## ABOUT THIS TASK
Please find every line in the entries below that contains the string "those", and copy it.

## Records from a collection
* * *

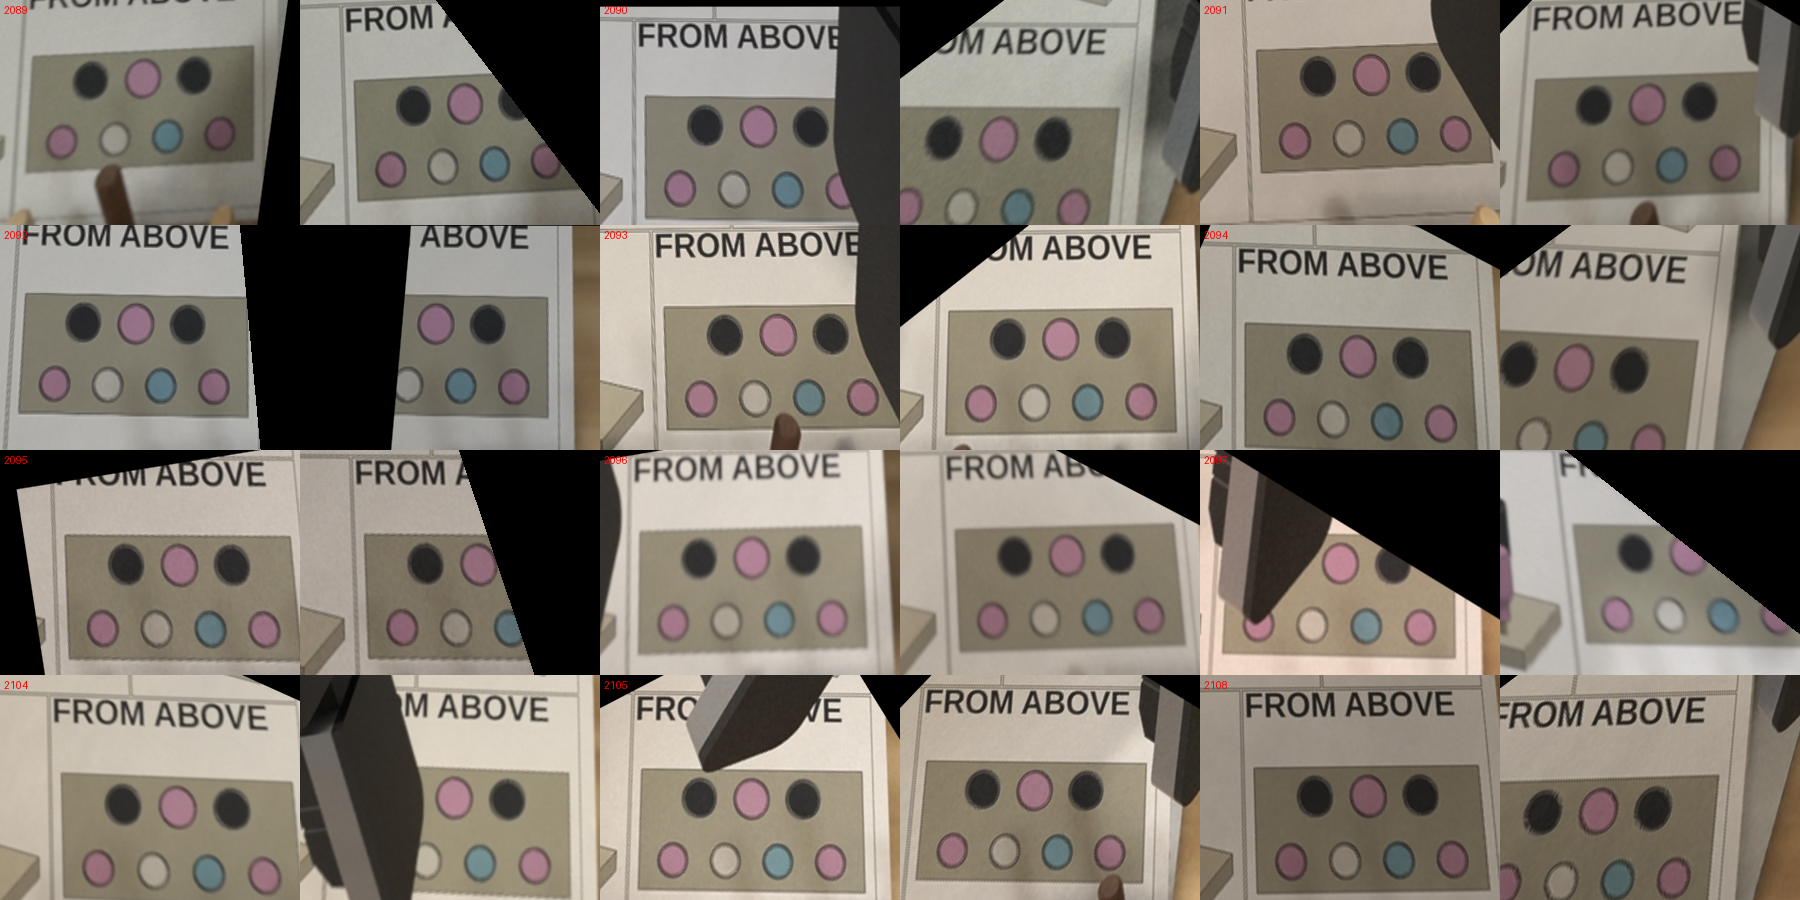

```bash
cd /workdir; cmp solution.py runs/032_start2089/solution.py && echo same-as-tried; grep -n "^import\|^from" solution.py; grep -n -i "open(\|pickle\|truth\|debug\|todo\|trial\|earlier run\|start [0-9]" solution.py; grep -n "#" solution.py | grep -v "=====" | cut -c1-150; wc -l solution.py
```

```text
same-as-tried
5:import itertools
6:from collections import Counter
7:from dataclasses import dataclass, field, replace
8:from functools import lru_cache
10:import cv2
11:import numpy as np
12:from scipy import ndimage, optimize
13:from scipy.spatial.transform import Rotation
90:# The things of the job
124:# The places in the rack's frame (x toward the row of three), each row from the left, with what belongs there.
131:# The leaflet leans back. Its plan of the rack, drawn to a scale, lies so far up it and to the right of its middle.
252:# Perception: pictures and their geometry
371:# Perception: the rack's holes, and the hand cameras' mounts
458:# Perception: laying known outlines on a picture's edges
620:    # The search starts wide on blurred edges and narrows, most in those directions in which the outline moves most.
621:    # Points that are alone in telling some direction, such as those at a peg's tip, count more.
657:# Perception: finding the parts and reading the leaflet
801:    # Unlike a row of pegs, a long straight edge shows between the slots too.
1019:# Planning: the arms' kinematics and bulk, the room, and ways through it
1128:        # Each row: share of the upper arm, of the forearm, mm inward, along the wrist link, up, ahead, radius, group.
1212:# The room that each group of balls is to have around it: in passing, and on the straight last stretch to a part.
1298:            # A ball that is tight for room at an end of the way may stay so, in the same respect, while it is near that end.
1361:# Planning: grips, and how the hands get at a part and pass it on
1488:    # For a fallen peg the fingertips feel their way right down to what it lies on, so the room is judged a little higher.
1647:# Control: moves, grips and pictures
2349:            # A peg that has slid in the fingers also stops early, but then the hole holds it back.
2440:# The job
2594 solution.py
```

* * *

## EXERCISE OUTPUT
620:    # The search starts wide on blurred edges and narrows, most in those directions in which the outline moves most.
621:    # Points that are alone in telling some direction, such as those at a peg's tip, count more.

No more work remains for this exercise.